A logo of MEUN: an owl sitting on a street with the MEUN map in the background.
MEUN: treasures in your neighbourhood

Last year, I participated in the Advent of Code challenge and used that opportunity to dig a bit into the Rust universe. That was quite a morish adventure, and to continue on that journey I was looking for small but practically “problems” that can be solved using rust. Under the supervision of an artificial and a natural intelligence, it all started with text recognition in images, followed by a lot of parallel computing (which is really nice in rust!), crawlers, web services, a bit of web assembly, etc…

And accidentally, half a year later a usable tool emerged:

MEUN: Rostock’s largest furniture exchange and upcycling network.

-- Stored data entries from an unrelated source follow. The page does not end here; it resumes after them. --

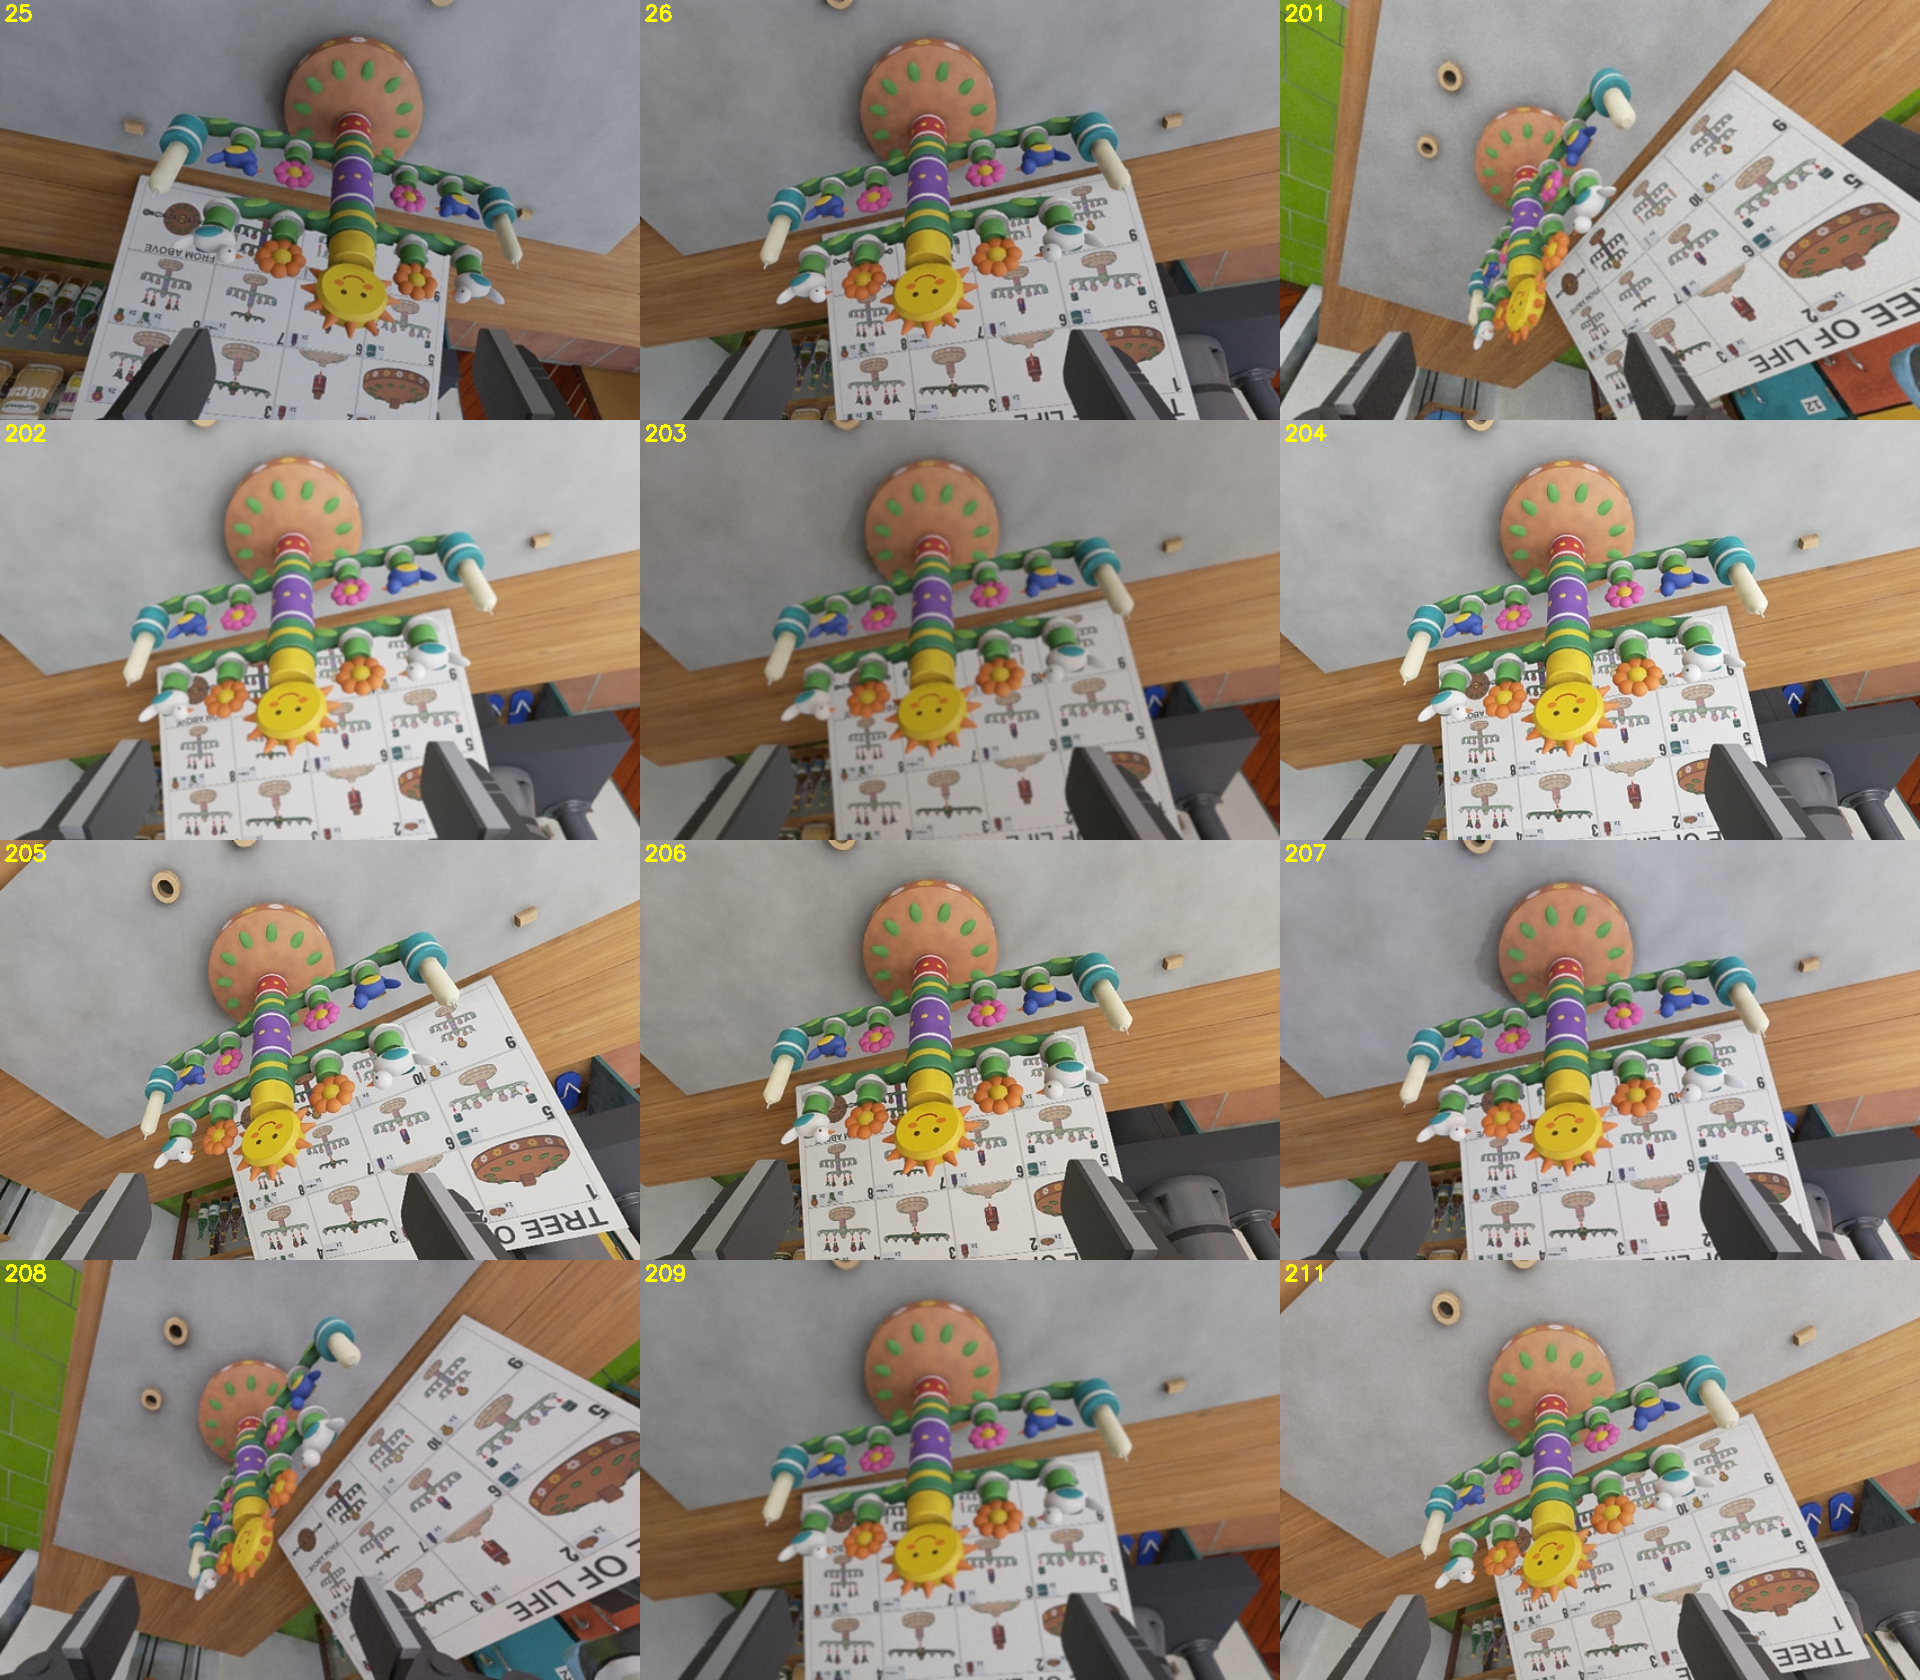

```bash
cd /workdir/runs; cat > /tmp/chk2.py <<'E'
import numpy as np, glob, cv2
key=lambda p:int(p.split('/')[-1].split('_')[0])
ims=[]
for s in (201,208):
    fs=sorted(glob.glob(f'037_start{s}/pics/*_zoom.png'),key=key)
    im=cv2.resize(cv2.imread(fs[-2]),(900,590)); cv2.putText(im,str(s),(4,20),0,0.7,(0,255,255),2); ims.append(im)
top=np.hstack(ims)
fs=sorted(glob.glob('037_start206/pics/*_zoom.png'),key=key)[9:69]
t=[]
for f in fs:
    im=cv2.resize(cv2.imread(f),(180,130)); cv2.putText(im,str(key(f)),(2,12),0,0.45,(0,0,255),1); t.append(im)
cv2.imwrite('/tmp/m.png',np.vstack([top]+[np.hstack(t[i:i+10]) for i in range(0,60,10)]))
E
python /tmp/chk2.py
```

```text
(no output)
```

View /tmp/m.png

On an interactive map at meun.codeahoi.de users can find all kinds of gems in urban regions, such as Sperrmüll (eg. old furniture or e-waste) and places to share books and clothes. Currently, MEUN focuses on the Rostock region, but there is no technical limitation – it’s simply the region I’m most familiar with ;-)

Technical highlights

MEUN stores it’s data in a PostgreSQL, extended with PostGIS for support with geographic data. The backend service is written in Rust using the Axum framework. Users can register with an email address - there are no passwords in the classical sense. If you register or if you want to login MEUN will send a random one-time password per email, which is valid for an hour. Sessions are realised using axum_sessions. However, the whole “platform” is designed to not require any logins. You can just open MEUN and start browsing through points of interest and create new ones if you discover gems in your urban digressions.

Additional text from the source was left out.